供与限度額 金利 償還(据置)期間 調達条件
295.70億円 0.65% 40(10)年 一般アンタイド

 (注)コンサルタント部分は金利0.01%を適用

(4)環境社会配慮、外部要因リスクなど留意すべき点

(イ)EIA(環境影響評価):本件計画は、火力発電所セクターのうち、大規模な事業に該当せず、本件計画による環境への望ましくない影響は重大でないと判断される。実施機関は、工事中の粉塵、騒音・振動、廃棄物処理、事業実施後の大気質、水質、廃棄物処理に付きモニタリングを実施する。

(ロ)土地収用及び住民移転:計画予定地は、既存の変電所近隣の国有地であり、住民移転を伴わない。

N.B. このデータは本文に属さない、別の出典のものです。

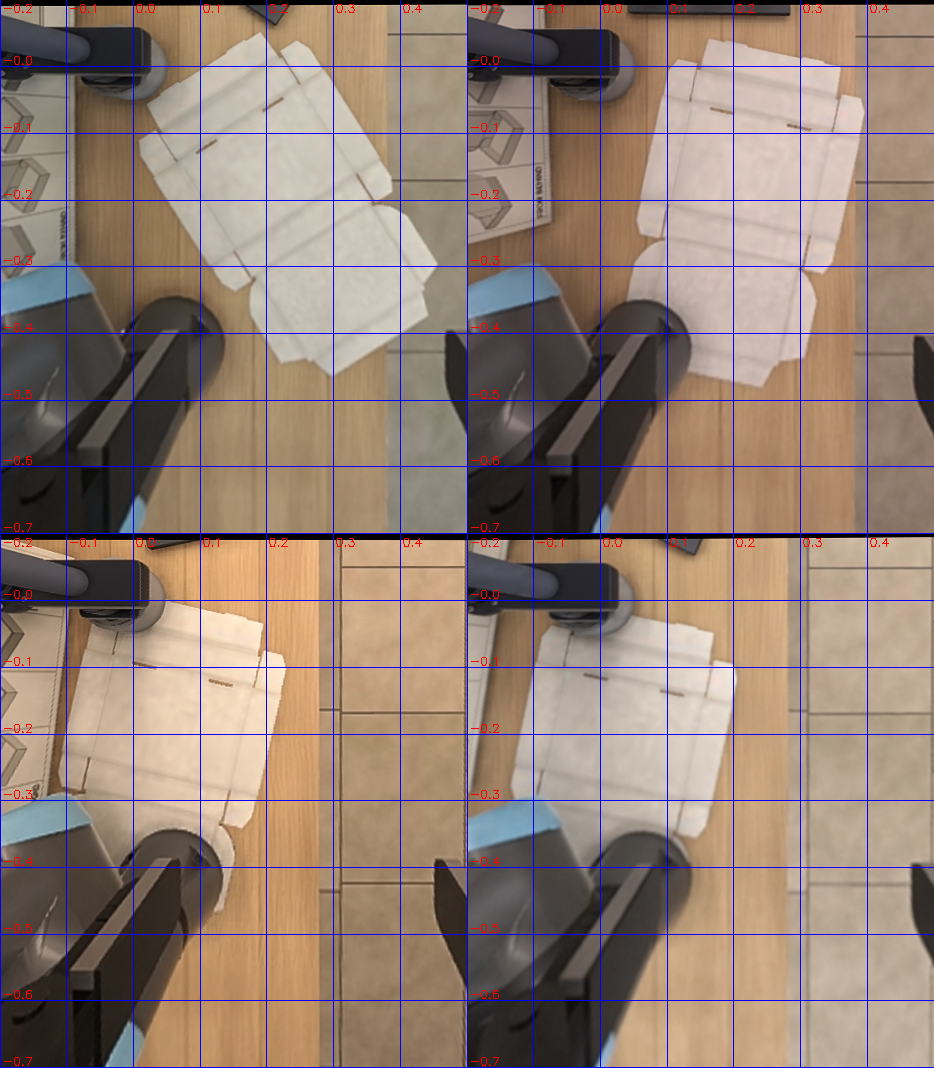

(ハ)外部要因リスク:対象地域の治安情勢は改善傾向にあるほか、事業実施に当たって安全確保に最大限の措置を講ずる。

2.資金協力案件の評価

(1)必要性

(イ)開発ニーズ
 イラクにおける電力セクターは、長年の経済制裁と戦争により、新規投資や維持管理の不足、略奪のために発電、送電、変電、配電全ての分野で機能が低下している。2007年現在の発電容量は、1990年代に9,000メガワットを超えていた発電容量は、イラク戦争後に4,000メガワット未満にまで低減している。かかる状況から、電力セクターの復旧は、国際社会による復興支援の大きな課題に位置付けられているが、今なお、夏の需要ピーク時には12時間を超える計画停電が余儀なくされる状態にある。アンバール県は、県内にリン酸肥料、アンモニア、セメント工場などを擁し、鉱工業が盛んな地域であるが、1日あたり16時間から18時間の計画停電が起こる等電力不足が顕著であり、同地域の顕著な電力不足は、民生面のみならず産業振興の観点からも深刻な課題となっている。新たな発電所の建設が急務となっている現状を踏まえると、本件計画のニーズは大きいと言える。

(ロ)我が国の基本政策との関係
 我が国は、「民間セクターの活性化」を対イラク支援の重点分野の一つに設定している。本件計画は、右重点分野の中で重点課題「電力復興」の下に位置付けられる「電力供給システム改善プログラム」に合致するものである。

(2)効率性
 我が国は、これまでイラク人研修員約700名以上に対し、火力発電分野の研修を実施してきており、本件計画との高い相乗効果が見込まれる。また、本件計画の実施に際しては、進捗状況を適切に監理することで案件の効率性が確保される。

(3)有効性
 本件計画の実施により、電力供給不足が顕著なイラク中西部地域において、発電能力が120メガワット増強、事業完成2年後の2016年には、送電端電力量752ギガワットアワー/年が見込まれ、同地域の産業振興、民生安定等の効果が期待される。また、電力分野の復興に対してはイラク政府も高い優先度を付与しており、本件計画の支援により、二国間関係の強化が期待される。

3.事前評価に用いた資料、有識者等の知見の活用

 要請書、これまでの国際協力銀行環境社会配慮ガイドライン(http://www.jica.go.jp/environment/guideline/archives/jbic/index.html 他のサイトヘ)、その他国際協力機構より提出された資料。
 案件に関する情報は、交換公文締結後公表される外務省の約束状況に関する資料及び案件概要(http://www.mofa.go.jp/mofaj/gaiko/oda/index/anken/zyoukyou.html)、借款契約締結後公表される国際協力機構のプレスリリース(http://www.jica.go.jp/press/index.html 他のサイトヘ)及び事業事前評価表(http://www.jica.go.jp/activities/evaluation/before.html 他のサイトヘ)を参照。
 なお、本案件に関する事後評価は実施機関である国際協力機構が行う予定。